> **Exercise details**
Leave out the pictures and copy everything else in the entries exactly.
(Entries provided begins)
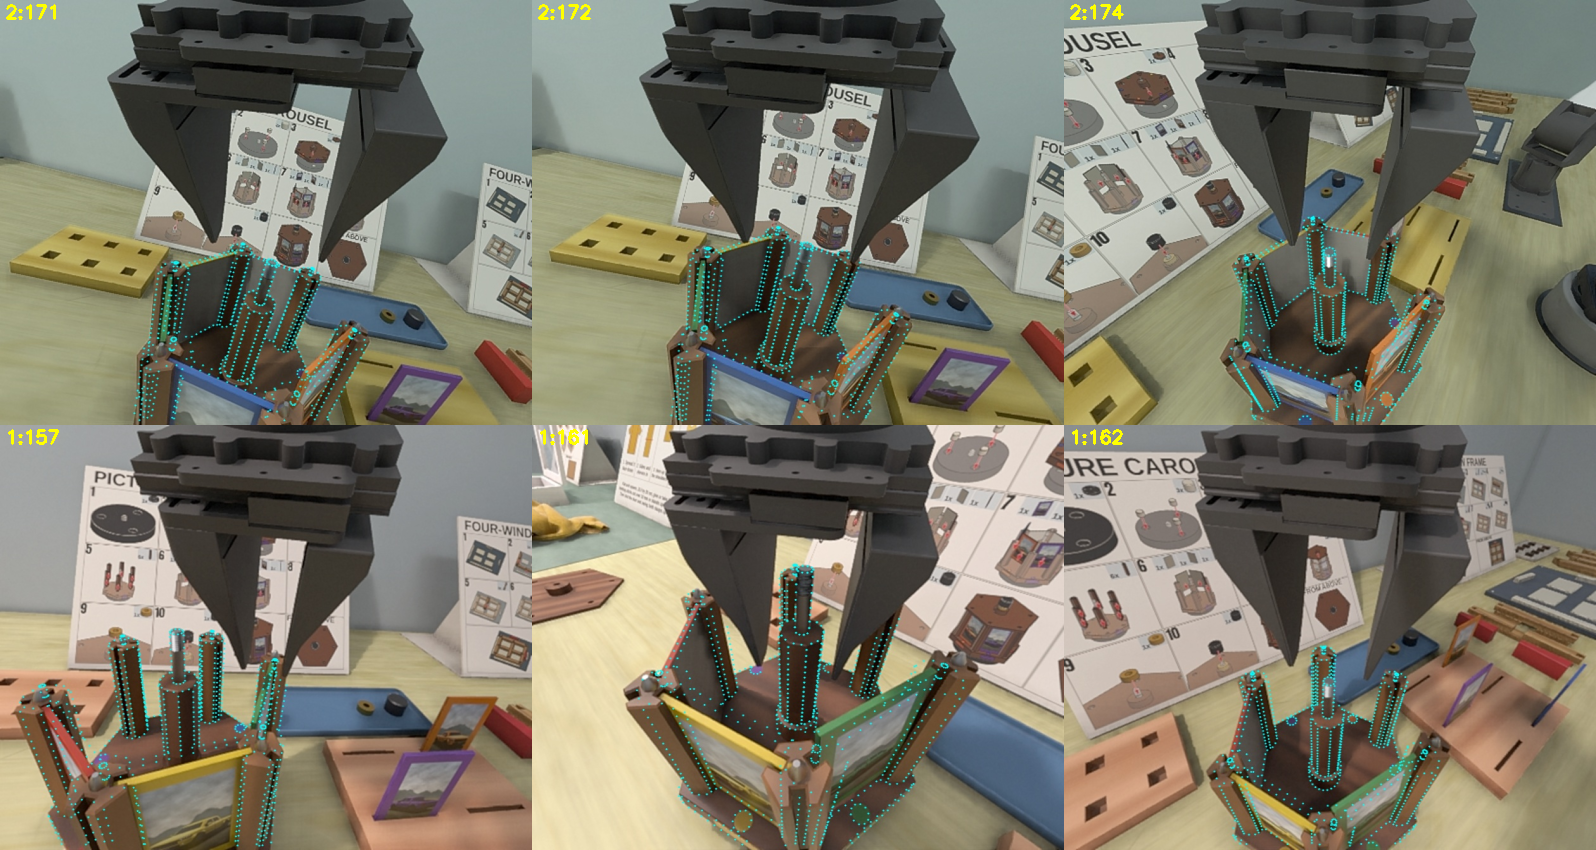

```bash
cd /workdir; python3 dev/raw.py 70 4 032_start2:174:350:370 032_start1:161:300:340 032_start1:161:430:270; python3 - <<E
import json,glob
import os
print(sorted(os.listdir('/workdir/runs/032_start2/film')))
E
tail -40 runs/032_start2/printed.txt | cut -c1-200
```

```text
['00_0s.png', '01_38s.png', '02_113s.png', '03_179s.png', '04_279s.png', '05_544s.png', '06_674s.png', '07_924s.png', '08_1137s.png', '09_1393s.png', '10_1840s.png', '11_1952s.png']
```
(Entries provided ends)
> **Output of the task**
```bash
cd /workdir; python3 dev/raw.py 70 4 032_start2:174:350:370 032_start1:161:300:340 032_start1:161:430:270; python3 - <<E
import json,glob
import os
print(sorted(os.listdir('/workdir/runs/032_start2/film')))
E
tail -40 runs/032_start2/printed.txt | cut -c1-200
```

```text
['00_0s.png', '01_38s.png', '02_113s.png', '03_179s.png', '04_279s.png', '05_544s.png', '06_674s.png', '07_924s.png', '08_1137s.png', '09_1393s.png', '10_1840s.png', '11_1952s.png']
```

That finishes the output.